By the early 1980s Jackson had acquired a national reputation as a racial justice activist.  That reputation was enhanced when in 1983 he traveled to Syria and made a dramatic personal appeal to Syrian President Hafez al-Assad to secure the release of a captured American pilot, Navy Lt. Robert Goodman, who had been shot down over Lebanon.  In June 1984 Jackson traveled to Havana to meet with Cuban President Fidel Castro to negotiate the release of 22 Americans being held by Castro’s government.

In 1984, following the success of his Syrian mission, Jesse Jackson mounted the second major effort by an African American (after Shirley Chisholm in 1972) to seek the Democratic nomination for President of the United States.  He and his followers adopted the term “Rainbow Coalition” to describe the broad coalition of groups of color, working poor, gays and lesbians, and white progressives that Jackson hoped would propel him to the nomination and eventually the White House. Despite controversial anti-Semitic remarks made during the campaign, Jackson ran a surprisingly strong race, winning primaries in five states including Michigan.  Jackson garnered 21% of the primary vote but gained only 8% of the delegates and ultimately lost the nomination to former Vice President Walter Mondale.

Jackson mounted a second effort in 1988, this time winning more than seven million primary votes across the nation in another failed attempt to win the nomination.  After winning the South Carolina primary, finishing second in the Illinois primary and winning the Democratic caucus in Michigan, Jackson became the Democratic frontrunner.  Massachusetts Governor Michael Dukakis recaptured the lead with wins in the Colorado and Wisconsin primaries forcing Jackson to drop out of the race.

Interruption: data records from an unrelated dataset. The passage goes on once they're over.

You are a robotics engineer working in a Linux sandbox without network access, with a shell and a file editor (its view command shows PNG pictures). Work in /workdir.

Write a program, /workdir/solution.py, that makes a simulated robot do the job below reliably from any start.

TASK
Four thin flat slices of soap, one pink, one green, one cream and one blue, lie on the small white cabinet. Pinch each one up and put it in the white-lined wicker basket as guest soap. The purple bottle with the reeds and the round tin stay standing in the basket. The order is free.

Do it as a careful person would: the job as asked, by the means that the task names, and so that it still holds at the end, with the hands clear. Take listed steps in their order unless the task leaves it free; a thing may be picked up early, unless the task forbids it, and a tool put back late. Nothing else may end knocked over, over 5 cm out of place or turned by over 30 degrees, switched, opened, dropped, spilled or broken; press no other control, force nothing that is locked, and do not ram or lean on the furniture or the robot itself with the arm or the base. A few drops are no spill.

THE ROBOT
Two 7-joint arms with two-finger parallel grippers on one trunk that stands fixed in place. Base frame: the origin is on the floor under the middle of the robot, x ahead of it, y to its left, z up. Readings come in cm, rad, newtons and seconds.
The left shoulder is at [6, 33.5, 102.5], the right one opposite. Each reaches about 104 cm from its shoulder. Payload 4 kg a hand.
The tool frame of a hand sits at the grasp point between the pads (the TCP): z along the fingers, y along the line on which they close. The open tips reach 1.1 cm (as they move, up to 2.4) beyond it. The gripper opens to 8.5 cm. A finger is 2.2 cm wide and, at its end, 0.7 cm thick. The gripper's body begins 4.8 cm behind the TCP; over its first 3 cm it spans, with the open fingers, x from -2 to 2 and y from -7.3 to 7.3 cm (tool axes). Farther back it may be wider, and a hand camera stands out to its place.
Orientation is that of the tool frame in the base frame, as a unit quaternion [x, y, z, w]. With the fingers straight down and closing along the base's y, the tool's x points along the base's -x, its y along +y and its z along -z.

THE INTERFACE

Jesse Jackson did not make another bid for the presidential nomination and since 1992 has functioned as a power broker within the Democratic Party.  In 1990 he won the largely ceremonial position of District of Columbia’s statehood senator, a platform from which he argued for statehood for the nation’s capital.  In 1997 Jackson launched the Wall Street Project which encouraged African Americans to become stockholders to use their leverage to force changes in corporate culture and behavior.  Two years later Jackson engaged in personal diplomacy once again when during the Kosovo War he traveled to Belgrade to meet with Yugoslav  (now Serbia) president Slobodan Milosevic where he secured the release of three U.S. prisoners of war.  In the same year, 1999, he brokered a cease-fire in war-ravaged Sierra Leone.

Both his supporters and critics describe Jackson as bold, defiant, and controversial. He has elicited praise for inspiring the poor with speeches punctuated by catchword phrases such as “I am somebody” and “keep hope alive.” Critics, however, blamed Jackson for mounting blatantly self-promoting campaigns that exploited racial grievances and inflamed racial outrage.  The revelation that Jackson, married since 1962, fathered a child in 2001 with Rainbow Coalition staffer Karin Stanford, sullied his well-crafted public image as a moral leader. Nevertheless, Jesse Jackson remains enormously popular both in the United States and abroad.

On Sunday, August 20, 2021, it was announced that Rev. Jackson and his wife, Jacqueline Jackson, have COVID-19, and are being treated in a Chicago area hospital.